HOW AN AUTOCOCKER WORKS
Now there are two basic parts to a cocker. First you have the firing action. When you first pull the trigger the sear will let go of the lug. The lug is the thing on the hammer. When you are adjusting the timing you adjust the lug. But when you pull the trigger the sear inside of the trigger lets go of the lug and the hammer hits the pin valve. Now in normal guns when the striker or hammer hits the pin valve it releases air out the back to cock the gun but a cocker doesn't do this. When the valve pin is struck it just lets air out the wholes which lead to the bolt. The hole in the bottom of your bolt is the whole that the air travels through. If you have the bolt upside down it won't shoot because the hole isn't lined up with the valve. It also important to have your back block a certain distance away fromt he body so the bolts hole is lined up with the valve. You want it about paper thin away from the body. But not too close or too far so that you can fit a peice of cardboard in it.
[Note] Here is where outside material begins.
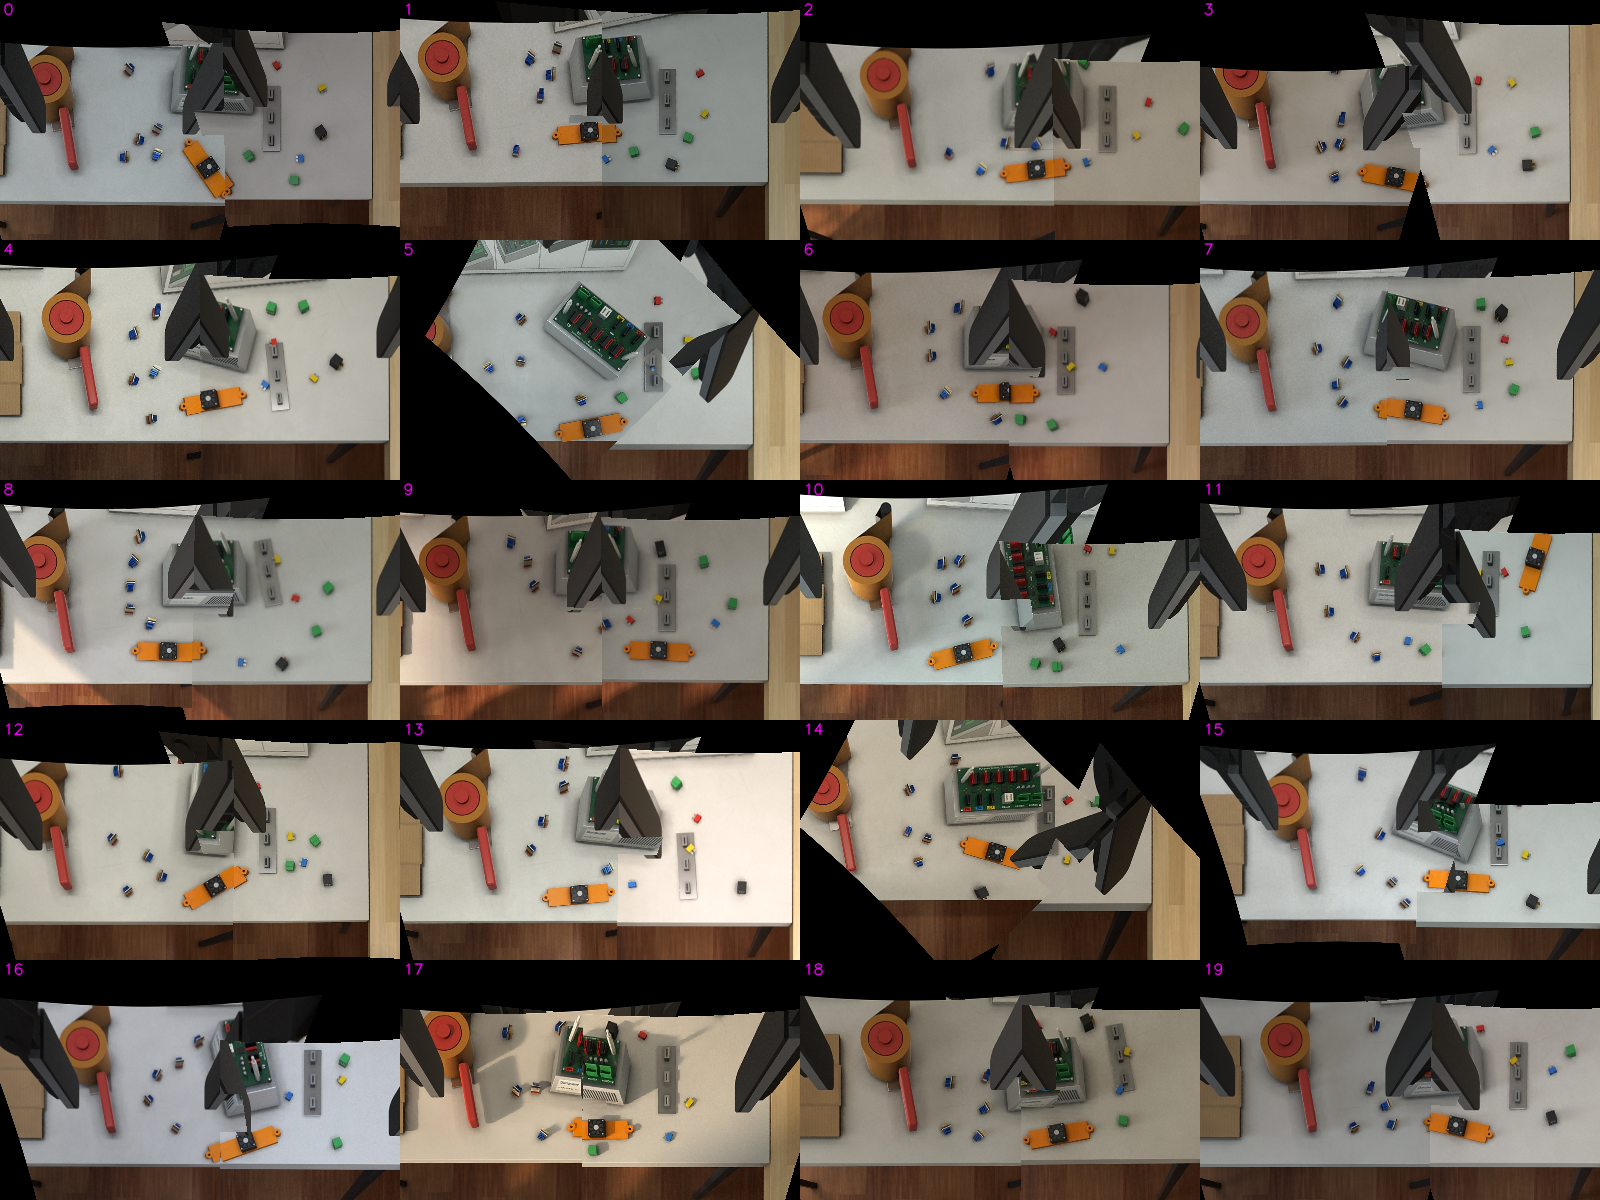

Let me say this again. The firing part of the cocker is just the sear letting go of the lug and the hammer hitting the valve pin opening the valve letting air into the bolt firing the gun. Now if you fire the gun then it needs to recock. Thats where the pneumatics come in to play.
After the gun fires the timing rod will be pulled (with sliding triggers) or pushed (pivot triggers) so that the 3 way will reverse letting air into the ram pushing it back causeing the back block to move back. I say reverse because when the gun is gased up and just sitting there the 3 way is open just the other way so the back block is sucked to the gun. The air is keeping pressure on one side of ram keeping it back. When you pull the trigger the 3 way operates like a valve. Now when the timing rod moves it moves the o-rings inside from blocking some of the 3 holes in the 3 way to others so the air reverses and it pushes the pump arm back pushing the back block back. Notice if you hold down the trigger the back block stays back. This is because there is air running into the ram still. It doesn't go forward until you reverse the air flow in the 3 way.
Now when you let go of the trigger the 3 way reverses the air so it pushes it forward. Now the sear is in place alos because you let go of the trigger. The cocking rod is connected to the hammer and the hammer has the lug in it. So when the back block pulls the cocking rod back its pulling the hammer back and the lug is now behind the sear. So when the trigger is let go the sear catches the lug and the process is started over again.
I have a diagram of this action in my Timing and Taking Apart an Autococker.